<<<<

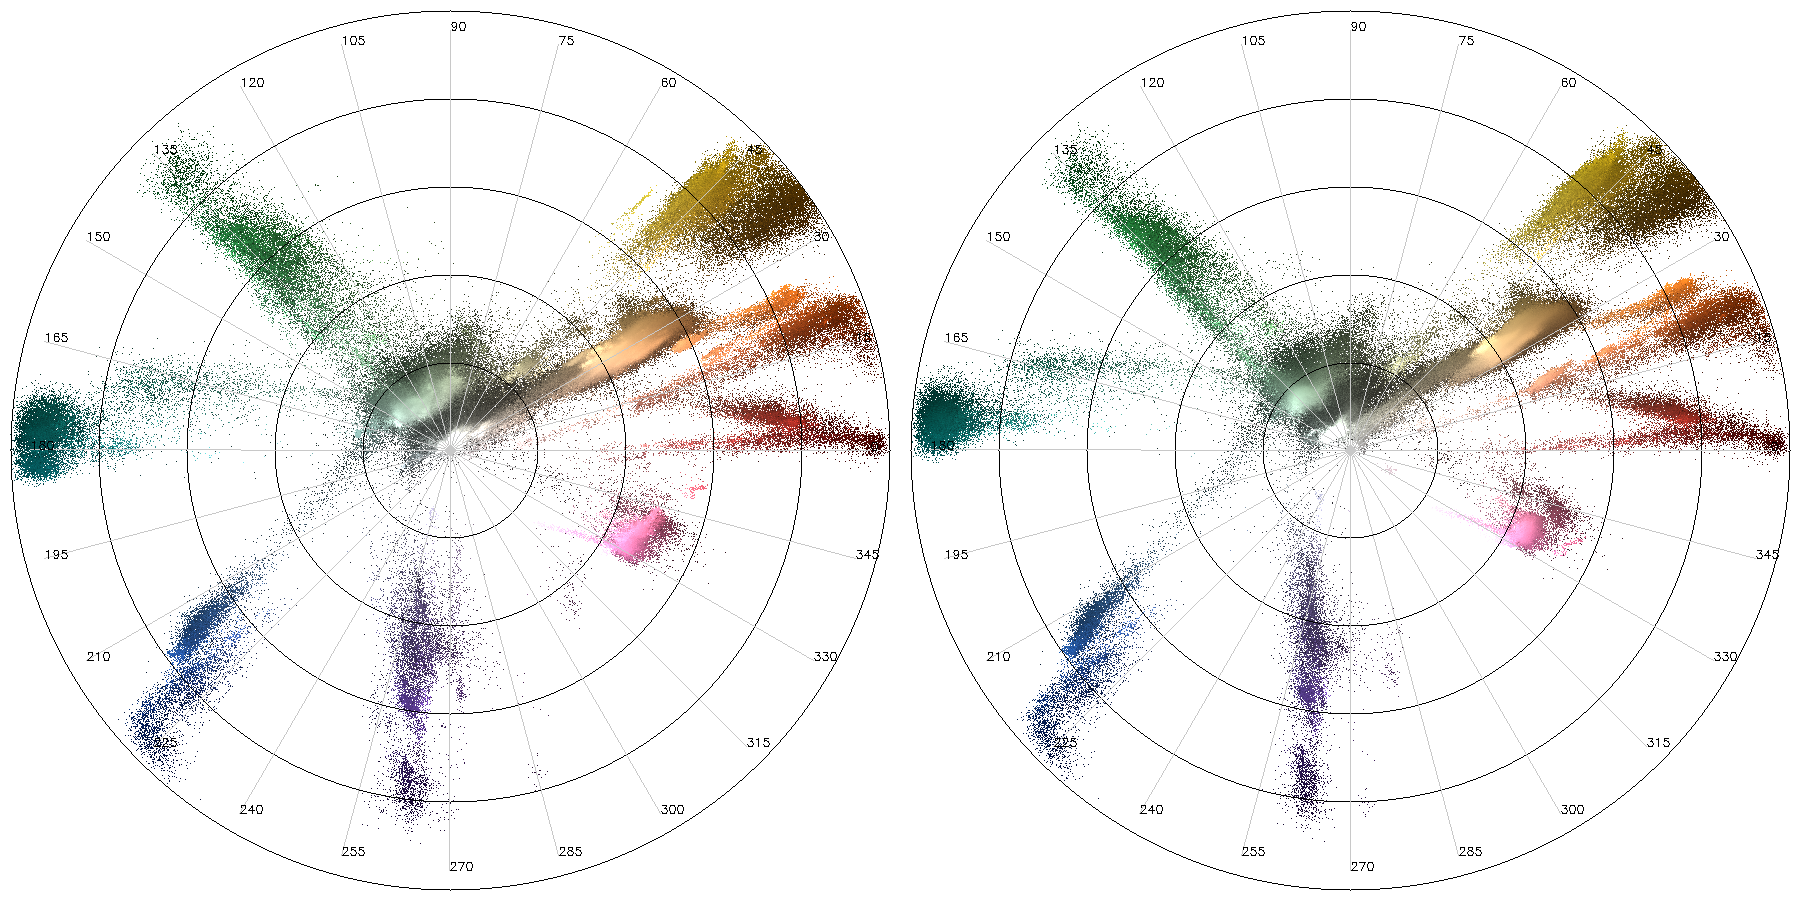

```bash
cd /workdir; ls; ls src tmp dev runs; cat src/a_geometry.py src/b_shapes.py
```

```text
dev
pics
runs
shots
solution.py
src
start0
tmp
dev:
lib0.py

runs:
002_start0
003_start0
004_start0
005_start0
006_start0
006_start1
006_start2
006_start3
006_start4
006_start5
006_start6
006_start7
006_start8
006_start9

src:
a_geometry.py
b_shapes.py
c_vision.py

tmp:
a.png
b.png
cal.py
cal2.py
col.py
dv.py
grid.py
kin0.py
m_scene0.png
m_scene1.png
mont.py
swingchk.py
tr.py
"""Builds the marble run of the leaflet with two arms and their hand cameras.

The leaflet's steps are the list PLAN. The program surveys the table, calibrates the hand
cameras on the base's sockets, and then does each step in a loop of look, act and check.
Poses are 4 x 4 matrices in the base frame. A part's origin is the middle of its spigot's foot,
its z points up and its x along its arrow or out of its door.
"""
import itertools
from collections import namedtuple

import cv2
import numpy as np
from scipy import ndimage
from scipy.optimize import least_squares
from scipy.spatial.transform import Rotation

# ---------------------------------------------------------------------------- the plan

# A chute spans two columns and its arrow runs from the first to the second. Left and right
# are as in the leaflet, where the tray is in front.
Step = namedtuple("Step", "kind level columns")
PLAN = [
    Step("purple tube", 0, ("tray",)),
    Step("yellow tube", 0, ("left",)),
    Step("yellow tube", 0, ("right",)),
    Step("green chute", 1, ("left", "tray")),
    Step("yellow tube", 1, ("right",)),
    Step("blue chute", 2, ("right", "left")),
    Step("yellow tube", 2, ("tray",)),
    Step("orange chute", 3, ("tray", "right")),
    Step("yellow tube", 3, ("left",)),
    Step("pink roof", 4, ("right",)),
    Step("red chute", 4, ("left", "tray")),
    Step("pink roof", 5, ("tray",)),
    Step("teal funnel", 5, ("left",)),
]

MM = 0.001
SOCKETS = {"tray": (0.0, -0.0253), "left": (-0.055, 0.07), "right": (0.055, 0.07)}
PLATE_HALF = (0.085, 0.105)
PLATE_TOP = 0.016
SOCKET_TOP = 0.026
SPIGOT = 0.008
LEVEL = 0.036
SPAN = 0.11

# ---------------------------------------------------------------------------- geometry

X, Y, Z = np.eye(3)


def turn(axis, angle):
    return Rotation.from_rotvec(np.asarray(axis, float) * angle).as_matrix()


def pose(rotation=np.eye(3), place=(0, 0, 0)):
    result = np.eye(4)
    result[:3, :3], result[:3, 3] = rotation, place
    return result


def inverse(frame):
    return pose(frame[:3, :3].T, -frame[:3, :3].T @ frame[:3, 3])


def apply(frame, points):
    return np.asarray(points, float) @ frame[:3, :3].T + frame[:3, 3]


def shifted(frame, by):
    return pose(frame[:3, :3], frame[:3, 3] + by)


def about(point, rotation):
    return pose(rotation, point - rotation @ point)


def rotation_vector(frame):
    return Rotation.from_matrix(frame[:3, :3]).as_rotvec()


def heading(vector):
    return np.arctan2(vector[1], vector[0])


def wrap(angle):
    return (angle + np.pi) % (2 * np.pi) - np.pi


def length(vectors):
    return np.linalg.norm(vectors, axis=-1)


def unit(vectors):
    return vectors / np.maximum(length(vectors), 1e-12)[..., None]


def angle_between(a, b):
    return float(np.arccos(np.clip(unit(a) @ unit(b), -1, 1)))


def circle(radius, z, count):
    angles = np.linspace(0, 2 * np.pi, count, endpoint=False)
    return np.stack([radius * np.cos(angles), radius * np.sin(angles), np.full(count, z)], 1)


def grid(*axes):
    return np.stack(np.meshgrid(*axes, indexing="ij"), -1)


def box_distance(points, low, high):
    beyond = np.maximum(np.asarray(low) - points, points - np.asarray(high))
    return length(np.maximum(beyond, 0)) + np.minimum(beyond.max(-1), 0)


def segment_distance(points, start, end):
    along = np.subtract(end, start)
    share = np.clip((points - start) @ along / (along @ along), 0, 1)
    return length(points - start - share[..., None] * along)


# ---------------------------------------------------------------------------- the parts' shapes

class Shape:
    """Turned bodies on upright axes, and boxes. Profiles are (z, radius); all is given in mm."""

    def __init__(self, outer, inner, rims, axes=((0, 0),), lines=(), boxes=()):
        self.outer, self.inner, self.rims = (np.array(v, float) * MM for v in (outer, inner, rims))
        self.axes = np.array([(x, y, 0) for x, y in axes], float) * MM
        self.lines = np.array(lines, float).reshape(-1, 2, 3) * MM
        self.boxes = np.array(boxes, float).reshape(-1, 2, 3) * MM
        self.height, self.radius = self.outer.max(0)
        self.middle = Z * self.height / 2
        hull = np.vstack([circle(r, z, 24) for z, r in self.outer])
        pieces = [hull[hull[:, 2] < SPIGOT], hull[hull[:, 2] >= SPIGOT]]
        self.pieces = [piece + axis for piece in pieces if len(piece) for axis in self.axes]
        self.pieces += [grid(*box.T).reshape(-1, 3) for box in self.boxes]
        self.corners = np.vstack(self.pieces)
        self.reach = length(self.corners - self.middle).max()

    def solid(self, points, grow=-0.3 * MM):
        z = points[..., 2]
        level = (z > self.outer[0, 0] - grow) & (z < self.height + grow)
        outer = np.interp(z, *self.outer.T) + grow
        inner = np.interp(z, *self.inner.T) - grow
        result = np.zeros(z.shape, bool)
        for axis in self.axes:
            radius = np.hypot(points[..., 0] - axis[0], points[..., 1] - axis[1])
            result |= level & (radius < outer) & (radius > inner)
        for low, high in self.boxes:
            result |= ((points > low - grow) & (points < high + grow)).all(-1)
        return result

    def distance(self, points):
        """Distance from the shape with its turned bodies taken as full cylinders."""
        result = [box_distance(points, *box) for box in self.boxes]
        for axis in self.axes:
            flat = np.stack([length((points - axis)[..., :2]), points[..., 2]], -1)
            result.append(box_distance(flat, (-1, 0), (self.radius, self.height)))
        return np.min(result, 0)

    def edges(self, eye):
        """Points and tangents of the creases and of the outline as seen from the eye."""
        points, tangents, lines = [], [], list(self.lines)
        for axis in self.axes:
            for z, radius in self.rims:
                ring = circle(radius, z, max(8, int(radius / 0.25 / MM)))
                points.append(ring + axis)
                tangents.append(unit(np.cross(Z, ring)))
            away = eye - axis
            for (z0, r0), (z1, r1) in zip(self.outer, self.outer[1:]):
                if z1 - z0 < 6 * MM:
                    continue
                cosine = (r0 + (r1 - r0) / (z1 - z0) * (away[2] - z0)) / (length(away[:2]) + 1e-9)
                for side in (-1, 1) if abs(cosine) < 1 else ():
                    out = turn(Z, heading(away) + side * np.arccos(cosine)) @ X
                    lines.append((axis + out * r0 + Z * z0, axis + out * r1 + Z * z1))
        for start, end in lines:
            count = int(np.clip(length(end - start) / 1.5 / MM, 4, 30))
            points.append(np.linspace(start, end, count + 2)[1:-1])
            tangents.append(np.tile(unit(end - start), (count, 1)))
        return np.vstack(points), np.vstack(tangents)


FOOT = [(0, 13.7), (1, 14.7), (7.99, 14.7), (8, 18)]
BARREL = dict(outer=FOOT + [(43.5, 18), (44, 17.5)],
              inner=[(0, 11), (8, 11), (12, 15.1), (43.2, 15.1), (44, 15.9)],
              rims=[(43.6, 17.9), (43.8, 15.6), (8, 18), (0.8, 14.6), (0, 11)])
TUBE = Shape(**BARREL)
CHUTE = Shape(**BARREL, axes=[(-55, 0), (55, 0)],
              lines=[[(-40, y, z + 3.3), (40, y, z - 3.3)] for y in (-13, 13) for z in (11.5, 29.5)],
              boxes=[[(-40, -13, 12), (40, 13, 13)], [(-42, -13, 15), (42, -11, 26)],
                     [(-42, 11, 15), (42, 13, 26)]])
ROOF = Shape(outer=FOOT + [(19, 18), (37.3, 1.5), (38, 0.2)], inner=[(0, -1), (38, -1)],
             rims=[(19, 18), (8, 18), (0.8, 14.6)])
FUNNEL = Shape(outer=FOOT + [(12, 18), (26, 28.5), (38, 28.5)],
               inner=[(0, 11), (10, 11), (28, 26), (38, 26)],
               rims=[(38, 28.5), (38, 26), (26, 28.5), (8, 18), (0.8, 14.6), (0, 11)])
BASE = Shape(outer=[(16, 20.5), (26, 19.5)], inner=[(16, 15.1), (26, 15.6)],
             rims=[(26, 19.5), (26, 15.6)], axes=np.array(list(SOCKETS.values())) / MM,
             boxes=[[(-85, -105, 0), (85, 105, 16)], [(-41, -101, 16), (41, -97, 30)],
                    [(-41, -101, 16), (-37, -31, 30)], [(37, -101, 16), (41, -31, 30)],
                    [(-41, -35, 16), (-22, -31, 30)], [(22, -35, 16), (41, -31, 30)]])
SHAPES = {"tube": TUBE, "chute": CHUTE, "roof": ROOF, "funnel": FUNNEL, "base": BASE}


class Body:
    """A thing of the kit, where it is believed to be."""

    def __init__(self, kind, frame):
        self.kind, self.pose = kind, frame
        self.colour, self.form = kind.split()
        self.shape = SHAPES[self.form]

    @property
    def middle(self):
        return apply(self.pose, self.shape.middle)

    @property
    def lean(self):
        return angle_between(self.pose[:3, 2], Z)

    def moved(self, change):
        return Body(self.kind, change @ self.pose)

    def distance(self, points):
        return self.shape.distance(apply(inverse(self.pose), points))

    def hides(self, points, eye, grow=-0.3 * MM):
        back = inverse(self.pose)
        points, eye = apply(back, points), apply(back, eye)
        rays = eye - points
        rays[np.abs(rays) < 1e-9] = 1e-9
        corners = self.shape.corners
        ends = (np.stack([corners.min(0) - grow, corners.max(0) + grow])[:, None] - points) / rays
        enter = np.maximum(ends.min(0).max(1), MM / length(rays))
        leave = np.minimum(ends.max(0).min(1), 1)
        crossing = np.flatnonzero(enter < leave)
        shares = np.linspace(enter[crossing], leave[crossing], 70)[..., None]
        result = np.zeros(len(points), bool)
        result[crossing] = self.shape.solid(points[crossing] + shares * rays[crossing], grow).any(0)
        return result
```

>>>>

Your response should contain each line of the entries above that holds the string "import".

import itertools
from collections import namedtuple
import cv2
import numpy as np
from scipy import ndimage
from scipy.optimize import least_squares
from scipy.spatial.transform import Rotation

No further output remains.